Persson has played poker in his spare time since he was in college, specializing in cash games rather than tournament-style poker. In recent years, he has actively sought to participate in televised poker matches and social media to build his Maverick Gaming brand, claiming it could boost his company's value from 6–8 times revenue to 8–10 times revenue. Persson has said the brand-building process on social media has given the false impression that he is always playing poker when, in fact, he only plays a few times per month.
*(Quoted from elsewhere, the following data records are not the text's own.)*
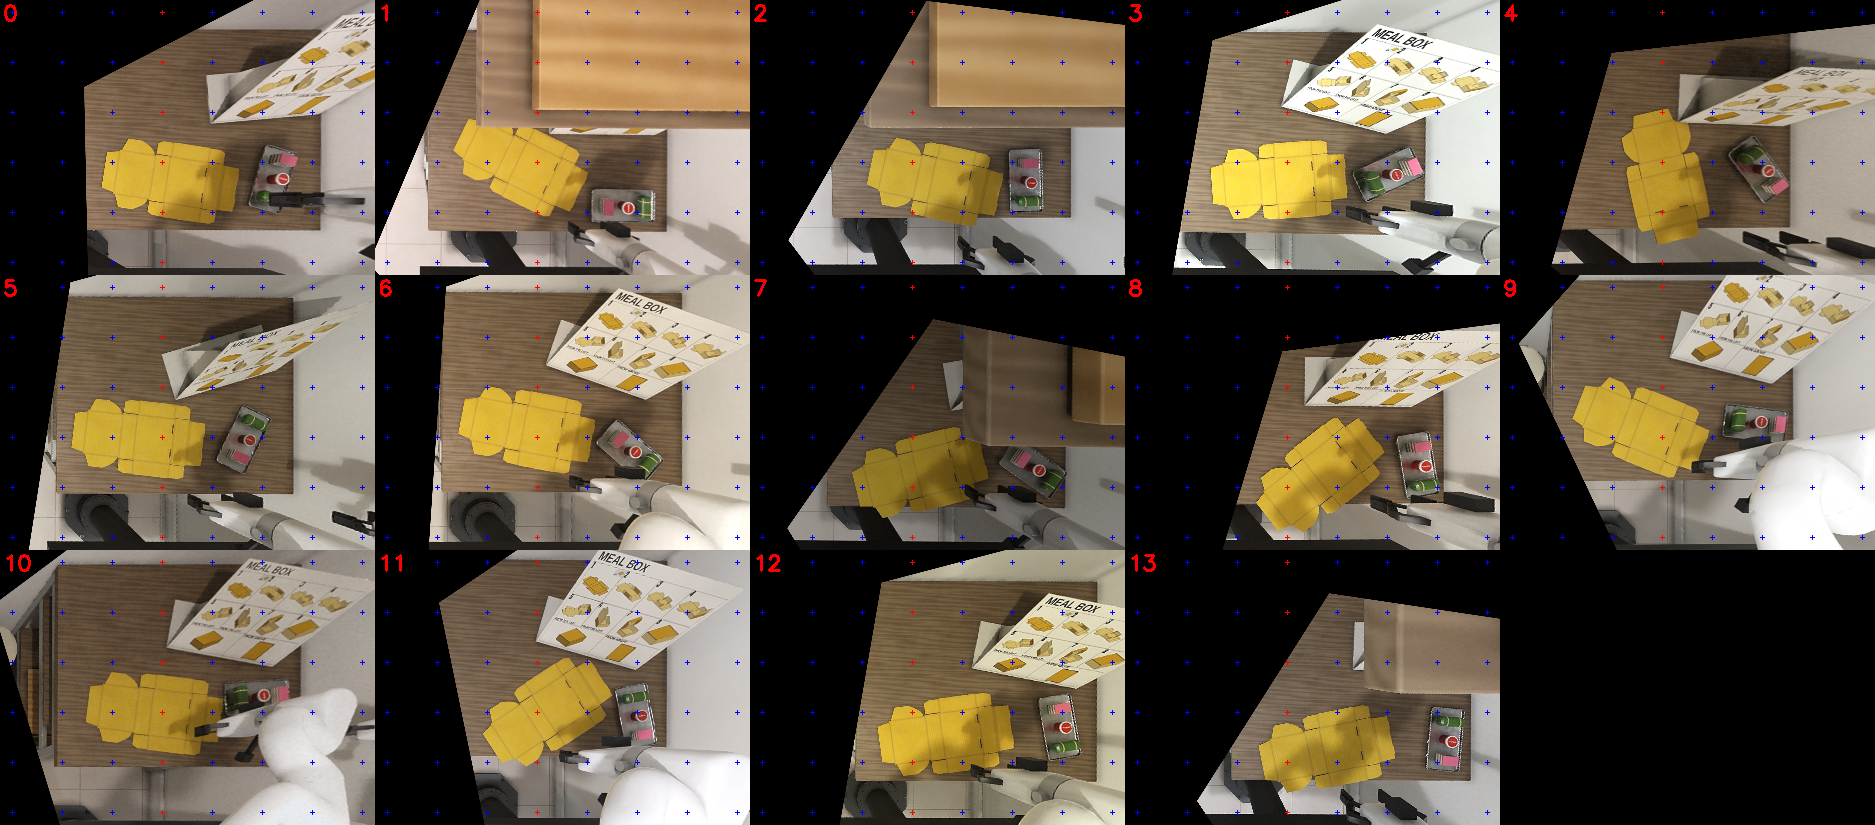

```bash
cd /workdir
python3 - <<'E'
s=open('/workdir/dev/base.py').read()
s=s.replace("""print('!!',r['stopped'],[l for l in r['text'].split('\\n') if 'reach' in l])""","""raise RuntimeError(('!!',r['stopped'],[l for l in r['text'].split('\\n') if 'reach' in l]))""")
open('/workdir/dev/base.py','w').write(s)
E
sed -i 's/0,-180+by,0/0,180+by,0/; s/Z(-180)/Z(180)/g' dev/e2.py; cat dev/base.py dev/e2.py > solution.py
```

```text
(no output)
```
On February 22, 2023, Persson participated in a match that resulted in the largest pot in U.S. televised poker history. The PokerGO No Gamble, No Future cash game featured Persson and Patrik Antonius, who took the record $1,780,000 pot, surpassing the previous record of $1,158,000 on Hustler Casino Live. Persson has appeared in all four seasons of No Gamble, No Future.

Persson has played since Season 9 of High Stakes Poker Persson also played on Season 11, including the first-ever High Stakes Poker livestream.

In May 2023, Persson played Daniel Negreanu in Round 1 of High Stakes Duel 4. Negreanu defeated Persson to claim the $100,000 prize pool, and Persson opted out of the Round 2 rematch.

==Personal life==

Persson is married and has four children. He and his wife and sons live in the Las Vegas area. He has two daughters from an earlier marriage.